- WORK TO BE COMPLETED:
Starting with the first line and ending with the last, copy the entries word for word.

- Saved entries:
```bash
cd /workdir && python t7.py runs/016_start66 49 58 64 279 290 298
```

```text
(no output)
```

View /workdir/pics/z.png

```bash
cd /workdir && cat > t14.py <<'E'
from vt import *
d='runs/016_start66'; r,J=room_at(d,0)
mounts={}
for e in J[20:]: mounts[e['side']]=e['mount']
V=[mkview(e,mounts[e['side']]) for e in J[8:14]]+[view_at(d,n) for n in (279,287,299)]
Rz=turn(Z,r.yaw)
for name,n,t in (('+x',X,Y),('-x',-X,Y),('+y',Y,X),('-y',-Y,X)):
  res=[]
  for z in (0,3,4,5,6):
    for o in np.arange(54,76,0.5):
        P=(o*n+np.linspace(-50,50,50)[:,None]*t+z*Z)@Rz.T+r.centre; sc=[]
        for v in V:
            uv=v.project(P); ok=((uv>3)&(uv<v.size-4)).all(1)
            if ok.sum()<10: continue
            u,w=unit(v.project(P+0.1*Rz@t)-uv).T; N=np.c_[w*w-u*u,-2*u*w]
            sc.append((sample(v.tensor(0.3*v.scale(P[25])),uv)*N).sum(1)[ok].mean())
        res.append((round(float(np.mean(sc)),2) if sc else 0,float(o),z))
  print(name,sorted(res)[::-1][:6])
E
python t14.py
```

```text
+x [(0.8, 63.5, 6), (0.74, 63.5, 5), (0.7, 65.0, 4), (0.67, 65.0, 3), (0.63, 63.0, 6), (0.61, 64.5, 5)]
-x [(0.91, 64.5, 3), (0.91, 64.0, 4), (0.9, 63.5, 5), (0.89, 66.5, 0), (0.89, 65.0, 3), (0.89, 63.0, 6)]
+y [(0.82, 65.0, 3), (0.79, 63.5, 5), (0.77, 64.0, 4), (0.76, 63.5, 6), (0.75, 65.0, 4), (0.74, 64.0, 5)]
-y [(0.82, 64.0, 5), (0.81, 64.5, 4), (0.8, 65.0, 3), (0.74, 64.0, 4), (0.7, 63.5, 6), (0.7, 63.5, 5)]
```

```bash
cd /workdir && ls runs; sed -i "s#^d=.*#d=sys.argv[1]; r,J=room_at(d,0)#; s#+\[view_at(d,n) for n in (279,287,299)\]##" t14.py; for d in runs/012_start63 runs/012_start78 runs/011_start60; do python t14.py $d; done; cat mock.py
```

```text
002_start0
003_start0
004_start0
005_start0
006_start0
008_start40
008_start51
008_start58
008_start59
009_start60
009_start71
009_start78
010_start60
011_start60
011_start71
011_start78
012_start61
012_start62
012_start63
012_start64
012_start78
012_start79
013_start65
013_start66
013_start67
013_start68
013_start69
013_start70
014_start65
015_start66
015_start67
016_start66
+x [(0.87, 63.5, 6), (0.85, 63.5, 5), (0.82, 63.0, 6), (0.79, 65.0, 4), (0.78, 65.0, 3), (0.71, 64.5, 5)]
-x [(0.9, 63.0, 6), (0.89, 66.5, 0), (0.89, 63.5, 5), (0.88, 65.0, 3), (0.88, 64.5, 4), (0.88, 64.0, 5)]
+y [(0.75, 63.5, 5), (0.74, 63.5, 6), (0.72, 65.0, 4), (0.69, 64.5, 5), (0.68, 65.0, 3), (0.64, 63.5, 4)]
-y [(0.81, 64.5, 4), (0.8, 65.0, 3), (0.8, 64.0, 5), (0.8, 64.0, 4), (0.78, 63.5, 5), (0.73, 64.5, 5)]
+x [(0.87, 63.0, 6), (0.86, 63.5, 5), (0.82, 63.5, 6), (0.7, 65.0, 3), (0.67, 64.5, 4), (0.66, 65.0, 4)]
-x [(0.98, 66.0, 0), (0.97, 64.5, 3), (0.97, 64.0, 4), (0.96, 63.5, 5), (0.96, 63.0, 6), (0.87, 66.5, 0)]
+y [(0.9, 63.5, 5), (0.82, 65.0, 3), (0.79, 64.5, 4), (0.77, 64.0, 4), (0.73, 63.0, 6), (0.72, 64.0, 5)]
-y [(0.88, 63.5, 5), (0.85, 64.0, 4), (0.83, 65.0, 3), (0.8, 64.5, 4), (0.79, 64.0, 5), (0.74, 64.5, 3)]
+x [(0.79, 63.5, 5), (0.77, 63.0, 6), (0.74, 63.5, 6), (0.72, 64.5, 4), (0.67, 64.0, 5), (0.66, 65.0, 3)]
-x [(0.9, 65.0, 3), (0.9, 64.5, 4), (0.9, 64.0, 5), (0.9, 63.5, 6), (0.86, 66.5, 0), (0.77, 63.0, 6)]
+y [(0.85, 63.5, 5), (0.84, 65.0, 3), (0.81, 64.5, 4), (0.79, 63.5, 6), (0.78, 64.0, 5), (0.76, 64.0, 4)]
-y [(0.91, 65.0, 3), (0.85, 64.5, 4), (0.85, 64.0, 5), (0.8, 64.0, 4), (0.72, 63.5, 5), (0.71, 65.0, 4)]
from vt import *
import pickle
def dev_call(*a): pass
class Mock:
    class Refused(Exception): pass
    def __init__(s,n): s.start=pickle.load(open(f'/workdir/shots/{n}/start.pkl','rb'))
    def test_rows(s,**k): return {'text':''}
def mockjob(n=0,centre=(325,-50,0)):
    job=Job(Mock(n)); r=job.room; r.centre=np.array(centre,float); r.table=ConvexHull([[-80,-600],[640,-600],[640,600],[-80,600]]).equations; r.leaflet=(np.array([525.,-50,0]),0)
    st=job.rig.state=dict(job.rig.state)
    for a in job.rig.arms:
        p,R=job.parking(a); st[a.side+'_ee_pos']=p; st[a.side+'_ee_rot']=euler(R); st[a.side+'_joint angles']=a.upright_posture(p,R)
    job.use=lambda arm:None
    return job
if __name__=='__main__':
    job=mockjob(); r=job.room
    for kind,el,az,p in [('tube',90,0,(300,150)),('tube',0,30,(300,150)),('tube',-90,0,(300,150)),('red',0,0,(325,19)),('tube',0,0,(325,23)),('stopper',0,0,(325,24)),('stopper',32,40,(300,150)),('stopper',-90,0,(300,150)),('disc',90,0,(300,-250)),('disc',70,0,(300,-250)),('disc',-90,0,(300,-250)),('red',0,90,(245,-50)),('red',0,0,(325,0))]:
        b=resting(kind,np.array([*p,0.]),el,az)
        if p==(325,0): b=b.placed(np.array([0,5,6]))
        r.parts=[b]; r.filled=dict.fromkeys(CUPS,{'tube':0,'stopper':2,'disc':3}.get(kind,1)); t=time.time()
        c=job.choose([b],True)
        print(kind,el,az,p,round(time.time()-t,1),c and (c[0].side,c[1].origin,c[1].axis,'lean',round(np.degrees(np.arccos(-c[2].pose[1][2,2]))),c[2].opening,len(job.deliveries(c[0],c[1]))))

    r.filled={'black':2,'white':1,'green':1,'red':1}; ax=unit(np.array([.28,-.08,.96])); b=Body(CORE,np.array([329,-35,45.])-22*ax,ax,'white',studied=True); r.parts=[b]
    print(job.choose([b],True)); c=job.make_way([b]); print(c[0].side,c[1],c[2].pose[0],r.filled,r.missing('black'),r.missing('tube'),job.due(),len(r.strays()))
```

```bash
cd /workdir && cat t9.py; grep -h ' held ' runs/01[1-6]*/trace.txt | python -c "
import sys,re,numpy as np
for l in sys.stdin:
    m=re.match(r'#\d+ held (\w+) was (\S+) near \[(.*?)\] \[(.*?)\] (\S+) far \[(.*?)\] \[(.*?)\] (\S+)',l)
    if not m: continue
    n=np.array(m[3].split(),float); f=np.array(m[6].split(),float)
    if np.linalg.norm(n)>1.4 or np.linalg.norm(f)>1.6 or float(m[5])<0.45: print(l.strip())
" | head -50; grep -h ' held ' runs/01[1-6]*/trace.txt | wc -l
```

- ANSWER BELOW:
```bash
cd /workdir && python t7.py runs/016_start66 49 58 64 279 290 298
```

```text
(no output)
```

View /workdir/pics/z.png

```bash
cd /workdir && cat > t14.py <<'E'
from vt import *
d='runs/016_start66'; r,J=room_at(d,0)
mounts={}
for e in J[20:]: mounts[e['side']]=e['mount']
V=[mkview(e,mounts[e['side']]) for e in J[8:14]]+[view_at(d,n) for n in (279,287,299)]
Rz=turn(Z,r.yaw)
for name,n,t in (('+x',X,Y),('-x',-X,Y),('+y',Y,X),('-y',-Y,X)):
  res=[]
  for z in (0,3,4,5,6):
    for o in np.arange(54,76,0.5):
        P=(o*n+np.linspace(-50,50,50)[:,None]*t+z*Z)@Rz.T+r.centre; sc=[]
        for v in V:
            uv=v.project(P); ok=((uv>3)&(uv<v.size-4)).all(1)
            if ok.sum()<10: continue
            u,w=unit(v.project(P+0.1*Rz@t)-uv).T; N=np.c_[w*w-u*u,-2*u*w]
            sc.append((sample(v.tensor(0.3*v.scale(P[25])),uv)*N).sum(1)[ok].mean())
        res.append((round(float(np.mean(sc)),2) if sc else 0,float(o),z))
  print(name,sorted(res)[::-1][:6])
E
python t14.py
```

```text
+x [(0.8, 63.5, 6), (0.74, 63.5, 5), (0.7, 65.0, 4), (0.67, 65.0, 3), (0.63, 63.0, 6), (0.61, 64.5, 5)]
-x [(0.91, 64.5, 3), (0.91, 64.0, 4), (0.9, 63.5, 5), (0.89, 66.5, 0), (0.89, 65.0, 3), (0.89, 63.0, 6)]
+y [(0.82, 65.0, 3), (0.79, 63.5, 5), (0.77, 64.0, 4), (0.76, 63.5, 6), (0.75, 65.0, 4), (0.74, 64.0, 5)]
-y [(0.82, 64.0, 5), (0.81, 64.5, 4), (0.8, 65.0, 3), (0.74, 64.0, 4), (0.7, 63.5, 6), (0.7, 63.5, 5)]
```

```bash
cd /workdir && ls runs; sed -i "s#^d=.*#d=sys.argv[1]; r,J=room_at(d,0)#; s#+\[view_at(d,n) for n in (279,287,299)\]##" t14.py; for d in runs/012_start63 runs/012_start78 runs/011_start60; do python t14.py $d; done; cat mock.py
```

```text
002_start0
003_start0
004_start0
005_start0
006_start0
008_start40
008_start51
008_start58
008_start59
009_start60
009_start71
009_start78
010_start60
011_start60
011_start71
011_start78
012_start61
012_start62
012_start63
012_start64
012_start78
012_start79
013_start65
013_start66
013_start67
013_start68
013_start69
013_start70
014_start65
015_start66
015_start67
016_start66
+x [(0.87, 63.5, 6), (0.85, 63.5, 5), (0.82, 63.0, 6), (0.79, 65.0, 4), (0.78, 65.0, 3), (0.71, 64.5, 5)]
-x [(0.9, 63.0, 6), (0.89, 66.5, 0), (0.89, 63.5, 5), (0.88, 65.0, 3), (0.88, 64.5, 4), (0.88, 64.0, 5)]
+y [(0.75, 63.5, 5), (0.74, 63.5, 6), (0.72, 65.0, 4), (0.69, 64.5, 5), (0.68, 65.0, 3), (0.64, 63.5, 4)]
-y [(0.81, 64.5, 4), (0.8, 65.0, 3), (0.8, 64.0, 5), (0.8, 64.0, 4), (0.78, 63.5, 5), (0.73, 64.5, 5)]
+x [(0.87, 63.0, 6), (0.86, 63.5, 5), (0.82, 63.5, 6), (0.7, 65.0, 3), (0.67, 64.5, 4), (0.66, 65.0, 4)]
-x [(0.98, 66.0, 0), (0.97, 64.5, 3), (0.97, 64.0, 4), (0.96, 63.5, 5), (0.96, 63.0, 6), (0.87, 66.5, 0)]
+y [(0.9, 63.5, 5), (0.82, 65.0, 3), (0.79, 64.5, 4), (0.77, 64.0, 4), (0.73, 63.0, 6), (0.72, 64.0, 5)]
-y [(0.88, 63.5, 5), (0.85, 64.0, 4), (0.83, 65.0, 3), (0.8, 64.5, 4), (0.79, 64.0, 5), (0.74, 64.5, 3)]
+x [(0.79, 63.5, 5), (0.77, 63.0, 6), (0.74, 63.5, 6), (0.72, 64.5, 4), (0.67, 64.0, 5), (0.66, 65.0, 3)]
-x [(0.9, 65.0, 3), (0.9, 64.5, 4), (0.9, 64.0, 5), (0.9, 63.5, 6), (0.86, 66.5, 0), (0.77, 63.0, 6)]
+y [(0.85, 63.5, 5), (0.84, 65.0, 3), (0.81, 64.5, 4), (0.79, 63.5, 6), (0.78, 64.0, 5), (0.76, 64.0, 4)]
-y [(0.91, 65.0, 3), (0.85, 64.5, 4), (0.85, 64.0, 5), (0.8, 64.0, 4), (0.72, 63.5, 5), (0.71, 65.0, 4)]
from vt import *
import pickle
def dev_call(*a): pass
class Mock:
    class Refused(Exception): pass
    def __init__(s,n): s.start=pickle.load(open(f'/workdir/shots/{n}/start.pkl','rb'))
    def test_rows(s,**k): return {'text':''}
def mockjob(n=0,centre=(325,-50,0)):
    job=Job(Mock(n)); r=job.room; r.centre=np.array(centre,float); r.table=ConvexHull([[-80,-600],[640,-600],[640,600],[-80,600]]).equations; r.leaflet=(np.array([525.,-50,0]),0)
    st=job.rig.state=dict(job.rig.state)
    for a in job.rig.arms:
        p,R=job.parking(a); st[a.side+'_ee_pos']=p; st[a.side+'_ee_rot']=euler(R); st[a.side+'_joint angles']=a.upright_posture(p,R)
    job.use=lambda arm:None
    return job
if __name__=='__main__':
    job=mockjob(); r=job.room
    for kind,el,az,p in [('tube',90,0,(300,150)),('tube',0,30,(300,150)),('tube',-90,0,(300,150)),('red',0,0,(325,19)),('tube',0,0,(325,23)),('stopper',0,0,(325,24)),('stopper',32,40,(300,150)),('stopper',-90,0,(300,150)),('disc',90,0,(300,-250)),('disc',70,0,(300,-250)),('disc',-90,0,(300,-250)),('red',0,90,(245,-50)),('red',0,0,(325,0))]:
        b=resting(kind,np.array([*p,0.]),el,az)
        if p==(325,0): b=b.placed(np.array([0,5,6]))
        r.parts=[b]; r.filled=dict.fromkeys(CUPS,{'tube':0,'stopper':2,'disc':3}.get(kind,1)); t=time.time()
        c=job.choose([b],True)
        print(kind,el,az,p,round(time.time()-t,1),c and (c[0].side,c[1].origin,c[1].axis,'lean',round(np.degrees(np.arccos(-c[2].pose[1][2,2]))),c[2].opening,len(job.deliveries(c[0],c[1]))))

    r.filled={'black':2,'white':1,'green':1,'red':1}; ax=unit(np.array([.28,-.08,.96])); b=Body(CORE,np.array([329,-35,45.])-22*ax,ax,'white',studied=True); r.parts=[b]
    print(job.choose([b],True)); c=job.make_way([b]); print(c[0].side,c[1],c[2].pose[0],r.filled,r.missing('black'),r.missing('tube'),job.due(),len(r.strays()))
```

```bash
cd /workdir && cat t9.py; grep -h ' held ' runs/01[1-6]*/trace.txt | python -c "
import sys,re,numpy as np
for l in sys.stdin:
    m=re.match(r'#\d+ held (\w+) was (\S+) near \[(.*?)\] \[(.*?)\] (\S+) far \[(.*?)\] \[(.*?)\] (\S+)',l)
    if not m: continue
    n=np.array(m[3].split(),float); f=np.array(m[6].split(),float)
    if np.linalg.norm(n)>1.4 or np.linalg.norm(f)>1.6 or float(m[5])<0.45: print(l.strip())
" | head -50; grep -h ' held ' runs/01[1-6]*/trace.txt | wc -l
```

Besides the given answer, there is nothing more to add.